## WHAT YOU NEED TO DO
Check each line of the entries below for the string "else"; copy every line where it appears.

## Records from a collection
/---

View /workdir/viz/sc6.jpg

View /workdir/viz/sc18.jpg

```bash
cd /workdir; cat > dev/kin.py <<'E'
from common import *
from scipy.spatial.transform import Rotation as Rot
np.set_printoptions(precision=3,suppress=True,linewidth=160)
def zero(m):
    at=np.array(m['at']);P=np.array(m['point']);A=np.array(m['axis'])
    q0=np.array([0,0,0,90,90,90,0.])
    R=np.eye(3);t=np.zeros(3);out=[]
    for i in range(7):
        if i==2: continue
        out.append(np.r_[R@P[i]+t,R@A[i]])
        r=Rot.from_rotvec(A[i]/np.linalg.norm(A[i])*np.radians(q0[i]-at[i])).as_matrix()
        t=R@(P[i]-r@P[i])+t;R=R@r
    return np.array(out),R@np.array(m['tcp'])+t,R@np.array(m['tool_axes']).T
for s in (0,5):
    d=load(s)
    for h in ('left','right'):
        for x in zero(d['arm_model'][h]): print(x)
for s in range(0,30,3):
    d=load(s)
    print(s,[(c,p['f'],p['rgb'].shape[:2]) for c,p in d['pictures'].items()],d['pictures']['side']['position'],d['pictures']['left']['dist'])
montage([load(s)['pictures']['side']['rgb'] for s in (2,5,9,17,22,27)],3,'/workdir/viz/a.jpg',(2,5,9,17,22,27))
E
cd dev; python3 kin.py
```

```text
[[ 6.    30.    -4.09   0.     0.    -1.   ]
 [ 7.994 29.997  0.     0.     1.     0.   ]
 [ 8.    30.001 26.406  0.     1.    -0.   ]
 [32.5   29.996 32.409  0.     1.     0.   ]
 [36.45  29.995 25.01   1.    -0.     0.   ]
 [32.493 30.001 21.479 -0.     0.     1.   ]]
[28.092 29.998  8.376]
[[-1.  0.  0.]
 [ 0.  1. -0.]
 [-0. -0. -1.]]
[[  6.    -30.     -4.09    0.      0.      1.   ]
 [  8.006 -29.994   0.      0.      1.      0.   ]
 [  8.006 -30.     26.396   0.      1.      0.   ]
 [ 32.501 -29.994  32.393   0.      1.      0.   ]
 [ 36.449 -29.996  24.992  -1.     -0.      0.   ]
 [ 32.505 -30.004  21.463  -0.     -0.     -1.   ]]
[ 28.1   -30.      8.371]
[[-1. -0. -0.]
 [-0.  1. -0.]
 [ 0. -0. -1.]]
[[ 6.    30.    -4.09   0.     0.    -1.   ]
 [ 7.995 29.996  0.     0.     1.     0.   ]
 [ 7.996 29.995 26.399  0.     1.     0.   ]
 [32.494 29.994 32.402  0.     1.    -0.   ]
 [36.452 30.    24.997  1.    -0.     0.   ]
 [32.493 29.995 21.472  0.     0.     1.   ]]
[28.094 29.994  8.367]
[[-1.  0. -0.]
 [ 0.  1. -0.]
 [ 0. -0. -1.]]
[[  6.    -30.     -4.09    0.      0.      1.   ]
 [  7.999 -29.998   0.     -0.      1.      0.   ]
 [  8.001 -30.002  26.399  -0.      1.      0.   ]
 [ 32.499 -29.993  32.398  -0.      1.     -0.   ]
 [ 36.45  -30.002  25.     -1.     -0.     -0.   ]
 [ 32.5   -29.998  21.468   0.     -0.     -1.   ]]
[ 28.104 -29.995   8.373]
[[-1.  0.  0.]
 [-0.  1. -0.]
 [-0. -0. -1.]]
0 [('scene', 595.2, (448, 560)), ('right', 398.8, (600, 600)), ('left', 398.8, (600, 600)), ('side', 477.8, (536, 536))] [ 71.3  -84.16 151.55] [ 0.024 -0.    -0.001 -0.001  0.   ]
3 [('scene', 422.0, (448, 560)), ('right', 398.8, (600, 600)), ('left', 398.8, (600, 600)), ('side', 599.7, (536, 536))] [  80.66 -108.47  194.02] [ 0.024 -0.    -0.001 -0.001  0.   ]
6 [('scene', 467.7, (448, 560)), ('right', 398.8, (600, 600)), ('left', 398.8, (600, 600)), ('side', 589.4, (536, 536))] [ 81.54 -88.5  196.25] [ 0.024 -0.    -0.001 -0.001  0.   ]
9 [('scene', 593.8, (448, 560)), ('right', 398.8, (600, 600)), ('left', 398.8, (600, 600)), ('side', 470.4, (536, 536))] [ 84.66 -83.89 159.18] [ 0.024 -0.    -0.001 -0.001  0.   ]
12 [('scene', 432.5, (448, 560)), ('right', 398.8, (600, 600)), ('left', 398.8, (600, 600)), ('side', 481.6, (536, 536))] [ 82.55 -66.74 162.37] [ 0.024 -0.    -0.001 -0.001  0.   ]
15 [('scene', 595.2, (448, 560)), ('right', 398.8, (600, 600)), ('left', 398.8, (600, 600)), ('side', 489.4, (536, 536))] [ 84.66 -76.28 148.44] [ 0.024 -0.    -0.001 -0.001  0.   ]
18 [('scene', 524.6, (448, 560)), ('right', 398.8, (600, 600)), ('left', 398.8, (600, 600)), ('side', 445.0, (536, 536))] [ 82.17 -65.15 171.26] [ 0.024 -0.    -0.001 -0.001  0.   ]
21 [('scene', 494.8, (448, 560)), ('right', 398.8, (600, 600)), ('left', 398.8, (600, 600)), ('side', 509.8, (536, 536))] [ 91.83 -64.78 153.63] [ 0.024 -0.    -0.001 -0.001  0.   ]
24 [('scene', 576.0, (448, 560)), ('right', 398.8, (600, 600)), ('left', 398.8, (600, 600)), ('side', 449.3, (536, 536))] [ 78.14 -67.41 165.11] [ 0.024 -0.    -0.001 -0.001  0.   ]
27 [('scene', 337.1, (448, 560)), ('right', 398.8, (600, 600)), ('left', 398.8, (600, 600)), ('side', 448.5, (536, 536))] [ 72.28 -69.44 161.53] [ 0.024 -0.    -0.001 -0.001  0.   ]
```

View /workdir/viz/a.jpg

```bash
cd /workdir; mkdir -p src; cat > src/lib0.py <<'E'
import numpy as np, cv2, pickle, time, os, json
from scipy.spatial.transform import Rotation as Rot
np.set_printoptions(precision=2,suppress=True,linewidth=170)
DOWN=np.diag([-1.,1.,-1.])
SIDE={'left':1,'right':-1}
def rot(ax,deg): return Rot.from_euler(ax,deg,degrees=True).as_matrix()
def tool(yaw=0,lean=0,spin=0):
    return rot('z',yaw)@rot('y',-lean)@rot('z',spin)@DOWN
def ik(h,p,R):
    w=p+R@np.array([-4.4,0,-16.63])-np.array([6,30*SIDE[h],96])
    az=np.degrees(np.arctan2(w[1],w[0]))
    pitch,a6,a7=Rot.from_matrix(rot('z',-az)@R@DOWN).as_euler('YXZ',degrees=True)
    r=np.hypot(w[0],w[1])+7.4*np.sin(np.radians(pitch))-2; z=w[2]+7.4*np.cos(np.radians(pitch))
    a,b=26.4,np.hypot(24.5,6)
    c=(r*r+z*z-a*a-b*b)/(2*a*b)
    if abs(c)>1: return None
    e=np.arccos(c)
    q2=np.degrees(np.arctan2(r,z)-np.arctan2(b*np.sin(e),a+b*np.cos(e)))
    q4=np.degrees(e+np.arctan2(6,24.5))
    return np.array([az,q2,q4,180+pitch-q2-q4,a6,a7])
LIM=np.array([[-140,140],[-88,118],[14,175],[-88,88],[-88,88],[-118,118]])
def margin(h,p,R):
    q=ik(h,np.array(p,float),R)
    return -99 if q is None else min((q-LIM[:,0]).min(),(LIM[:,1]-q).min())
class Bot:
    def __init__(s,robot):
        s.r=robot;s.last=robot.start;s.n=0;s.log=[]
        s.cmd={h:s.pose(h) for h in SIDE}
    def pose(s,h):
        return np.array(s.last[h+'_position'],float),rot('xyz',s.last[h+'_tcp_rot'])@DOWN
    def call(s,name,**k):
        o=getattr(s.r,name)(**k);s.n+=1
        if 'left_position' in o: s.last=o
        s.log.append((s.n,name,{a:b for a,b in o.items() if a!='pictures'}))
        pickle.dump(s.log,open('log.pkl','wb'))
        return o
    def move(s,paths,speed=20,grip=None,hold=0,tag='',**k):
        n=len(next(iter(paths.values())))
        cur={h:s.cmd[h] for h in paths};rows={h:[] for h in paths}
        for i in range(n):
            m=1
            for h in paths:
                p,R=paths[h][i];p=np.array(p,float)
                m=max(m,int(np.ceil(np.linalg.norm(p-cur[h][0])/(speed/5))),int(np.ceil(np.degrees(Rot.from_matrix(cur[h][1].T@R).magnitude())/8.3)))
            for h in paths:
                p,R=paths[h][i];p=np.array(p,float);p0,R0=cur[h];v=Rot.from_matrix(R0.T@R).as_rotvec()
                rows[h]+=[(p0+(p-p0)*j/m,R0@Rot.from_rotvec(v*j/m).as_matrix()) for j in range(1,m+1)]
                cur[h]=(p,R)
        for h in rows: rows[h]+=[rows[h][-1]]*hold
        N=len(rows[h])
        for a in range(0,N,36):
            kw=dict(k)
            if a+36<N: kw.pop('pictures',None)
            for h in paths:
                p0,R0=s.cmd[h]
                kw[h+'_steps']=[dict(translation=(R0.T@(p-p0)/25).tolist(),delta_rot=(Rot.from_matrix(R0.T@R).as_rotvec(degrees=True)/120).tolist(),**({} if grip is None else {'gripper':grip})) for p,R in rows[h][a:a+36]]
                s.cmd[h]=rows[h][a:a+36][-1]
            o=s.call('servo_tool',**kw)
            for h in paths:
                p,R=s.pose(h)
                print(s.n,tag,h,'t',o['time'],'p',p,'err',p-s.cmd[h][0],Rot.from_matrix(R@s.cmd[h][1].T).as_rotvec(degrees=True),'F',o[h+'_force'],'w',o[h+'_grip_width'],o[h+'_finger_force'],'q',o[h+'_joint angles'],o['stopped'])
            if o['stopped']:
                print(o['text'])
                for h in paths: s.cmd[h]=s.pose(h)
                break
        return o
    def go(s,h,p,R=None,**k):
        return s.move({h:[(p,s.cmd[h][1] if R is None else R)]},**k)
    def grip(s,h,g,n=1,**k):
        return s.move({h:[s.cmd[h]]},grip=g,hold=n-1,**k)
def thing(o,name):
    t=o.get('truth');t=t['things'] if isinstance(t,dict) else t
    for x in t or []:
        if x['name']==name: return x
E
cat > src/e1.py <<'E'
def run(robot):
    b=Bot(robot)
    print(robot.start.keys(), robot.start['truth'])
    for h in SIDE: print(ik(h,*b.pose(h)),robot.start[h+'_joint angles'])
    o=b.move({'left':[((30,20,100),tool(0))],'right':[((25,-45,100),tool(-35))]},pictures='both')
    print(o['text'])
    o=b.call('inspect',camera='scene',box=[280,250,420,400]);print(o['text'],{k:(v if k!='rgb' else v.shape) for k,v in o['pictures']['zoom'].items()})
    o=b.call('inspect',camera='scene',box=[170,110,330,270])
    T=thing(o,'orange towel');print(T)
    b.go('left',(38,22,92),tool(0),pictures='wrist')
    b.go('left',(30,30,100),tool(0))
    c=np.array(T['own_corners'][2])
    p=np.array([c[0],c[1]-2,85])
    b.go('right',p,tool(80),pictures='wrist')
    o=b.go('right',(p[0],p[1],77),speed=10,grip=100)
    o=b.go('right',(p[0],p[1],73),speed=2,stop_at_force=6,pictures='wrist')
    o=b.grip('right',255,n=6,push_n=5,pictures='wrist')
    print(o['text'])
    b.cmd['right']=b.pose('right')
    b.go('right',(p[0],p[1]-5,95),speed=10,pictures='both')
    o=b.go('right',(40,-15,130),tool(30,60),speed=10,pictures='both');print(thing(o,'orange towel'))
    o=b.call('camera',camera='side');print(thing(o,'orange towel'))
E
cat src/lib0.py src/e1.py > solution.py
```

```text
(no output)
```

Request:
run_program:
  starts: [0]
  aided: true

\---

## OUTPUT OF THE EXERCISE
    return -99 if q is None else min((q-LIM[:,0]).min(),(LIM[:,1]-q).min())
                kw[h+'_steps']=[dict(translation=(R0.T@(p-p0)/25).tolist(),delta_rot=(Rot.from_matrix(R0.T@R).as_rotvec(degrees=True)/120).tolist(),**({} if grip is None else {'gripper':grip})) for p,R in rows[h][a:a+36]]
        return s.move({h:[(p,s.cmd[h][1] if R is None else R)]},**k)
    t=o.get('truth');t=t['things'] if isinstance(t,dict) else t
    o=b.call('inspect',camera='scene',box=[280,250,420,400]);print(o['text'],{k:(v if k!='rgb' else v.shape) for k,v in o['pictures']['zoom'].items()})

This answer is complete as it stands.